2018, I am sure, will be an exciting and, as always, eventful year for the SKA.
I wish you season’s greetings and thank you for your continued support.
Prof. Philip Diamond
SKA Organisation Director-General
-=- Posted: Tuesday 28 November 2017 -=-
From an article in the Sydney Morning Herald 'The Milky Way has to eat galaxies to keep building stars. Our galaxy needs food, and these are kind of snacks'. Professor McClure-Griffiths and her team are interested in how galaxies form, and how they die. The best way to find that out, they say, is to follow the hydrogen. Hydrogen fuels stars and is the basic building block of all galaxies. Inside a galaxy it swirls around until it is compressed by gravity into a new star. A galaxy that has a lot of hydrogen can make new stars and expand in size. The team is studying the Small Magellanic Cloud, a dwarf galaxy that orbits the Milky Way. The Cloud has several hundred million stars – a small fry compared to the Milky Way's hundreds of billions.

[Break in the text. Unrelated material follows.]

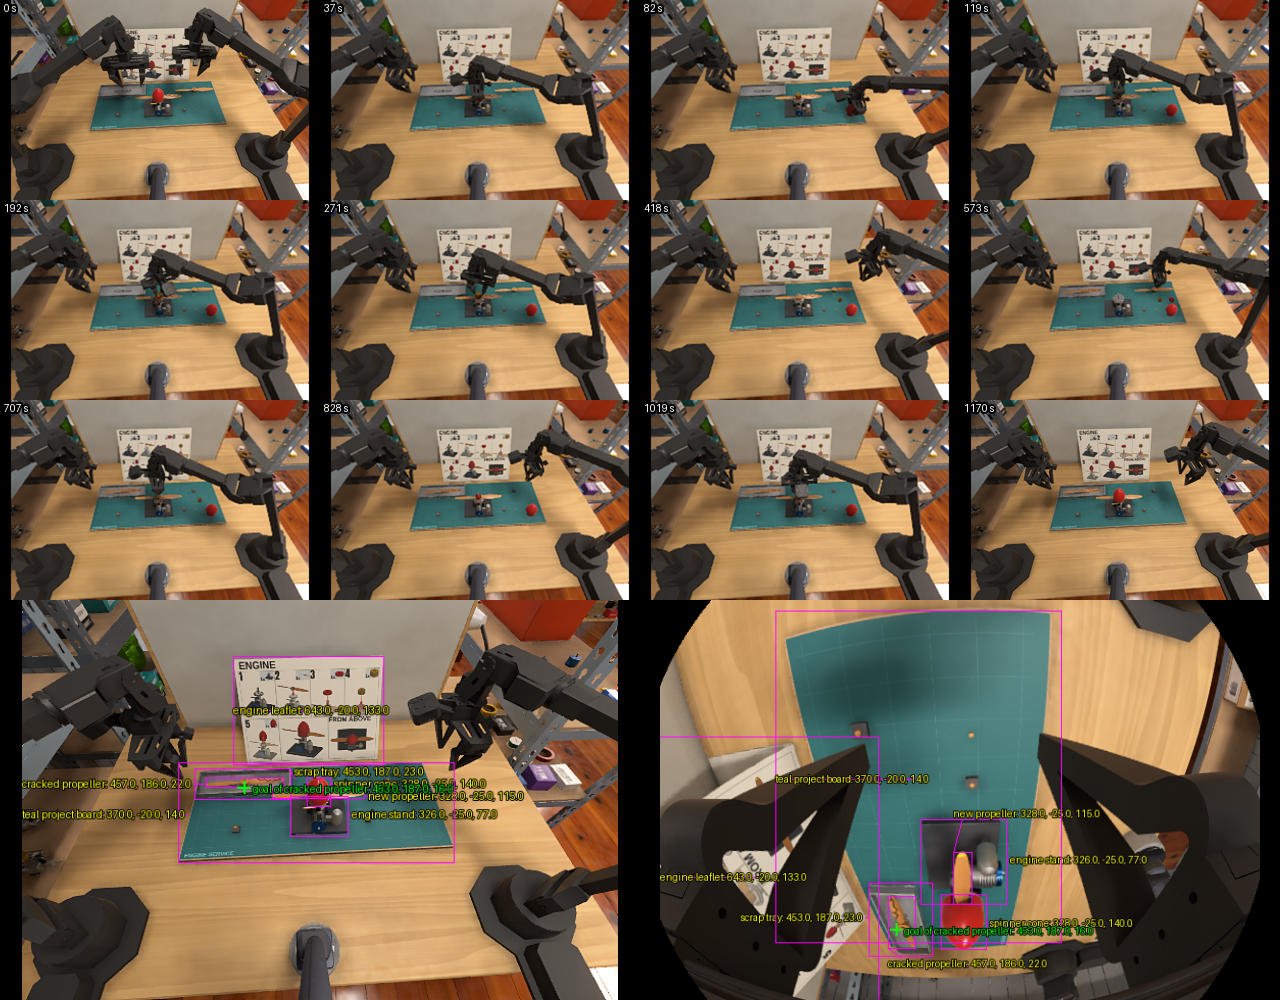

-=- Posted: Thursday 23 November 2017 -=-
On Tuesday 21st November, our 36th PAF was installed on AK #29 marking the completion of installation of all receivers for ASKAP-36! Earlier this month, our last PAF (PAF # 40 – our second spare PAF), passed functional and EMI testing signifying the end of the PAF production testing at Marsfield. By the end of the month we will also be shipping the Jodrell Bank PAF to UK to complete our contract with Jodrell Bank Observatory (after having completed our Max Plank Institute contract in 2016). All of these milestones are very significant not just for all of the team members who have worked very hard for a number of years to bring this to fruition, but I am sure also for all of CASS and for its stakeholders awaiting this momentous occasion for some time.
There is no better way to finish off 2017. - Thanks again and Happy 36th!